AMAT 584: Topological Data Analysis II — Spring 2022

 Classroom  Earth Science 143
 Class hours  MW 11:40am—1:00pm
 Professor  Boris Goldfarb
 Office  ES (Earth Science) 115
 Office hours  M 9:00am—10:30am, W 10:00am—11:30am
 Telephone  518-442-4633 (leave a message)
 Email address  bgoldfarb at albany.edu
 WWW page  https://www.albany.edu/~goldfarb/

About the course: This course is part of the graduate program, Master of Science in Data Science in the Mathematics and Statistics Department. The purpose of this course to introduce topological data analysis including the theoretical foundations and various implementations of the methods.

Reading/Homeworks/Tests: There is no appropriate text for this course. I will be writing and distributing notes. I plan to do that one section at a time, ahead of the days that we cover the material in class. You can read the handout before or after each lecture. There will be 20 sections. Each section will contain problems to solve. That will be the official homework. I will collect the homework and grade it. We can also discuss the homework problems in class, so definitely bring any questions to class. As you can see there will be no in-class tests.

Grades: The course letter grades will be based on the total score obtained from the homework grades:

    10 homeworks =  100% (each homework is worth 10 points)

The rule regarding the homework due dates this semester will be as follows. I encourage you to start solving the problems as soon as we start reading from a section. I will announce in class when a collection from 2 sections are due to be submitted for grading. The policy regarding the late homework is this: if it is turned in within 24 hours after the BEGINNING of the class it's due, the perfect score will be reduced to 8 points, within between 24 and 48 hours to 6 points, and so on.

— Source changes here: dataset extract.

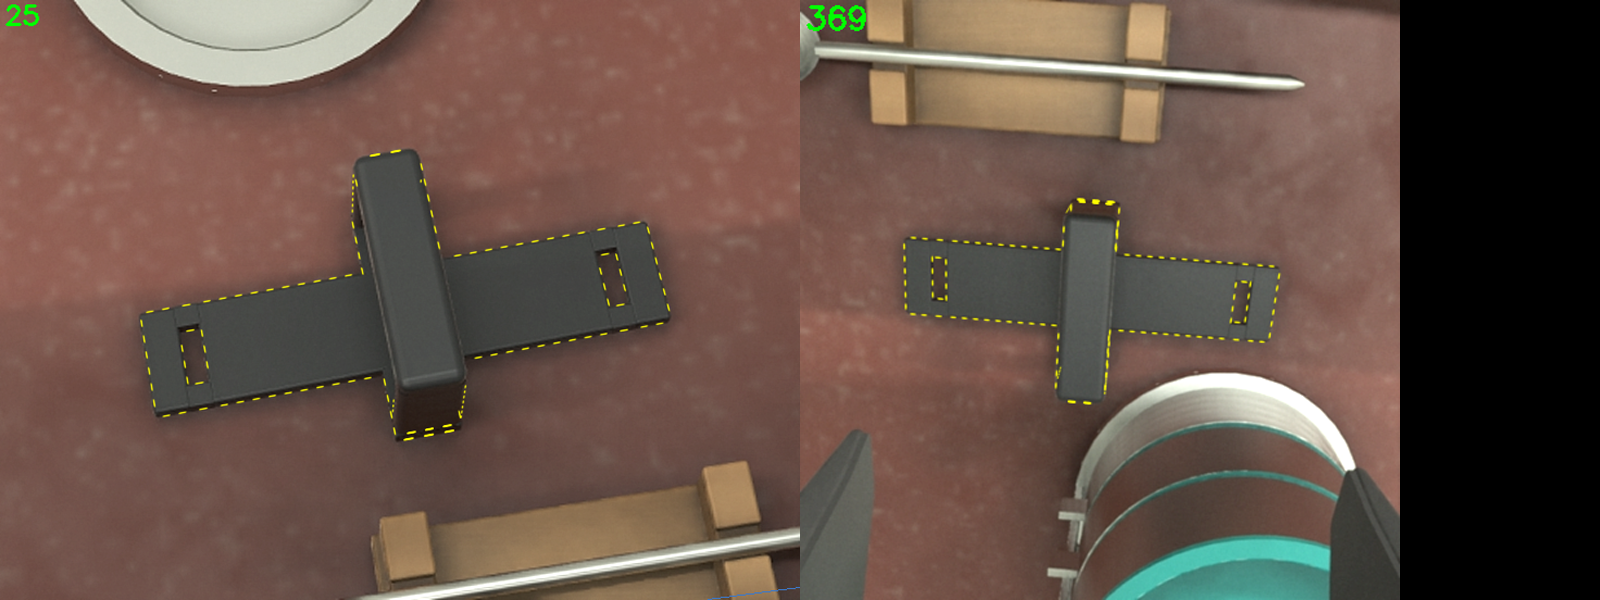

The following information is added to satisfy the Minimum Contents of a Class Syllabus requirements. The prerequisite for this class is AMAT 583 or background in algebraic topology. You need to be admitted to the graduate program in mathematics or data science or talk to me to get a permission to register. The course is A-E graded. Attendance is critical to success in the class. Doing and turning in homework too. You are expected to follow the University's Standards of Academic Integrity and Medical Excuse Policies.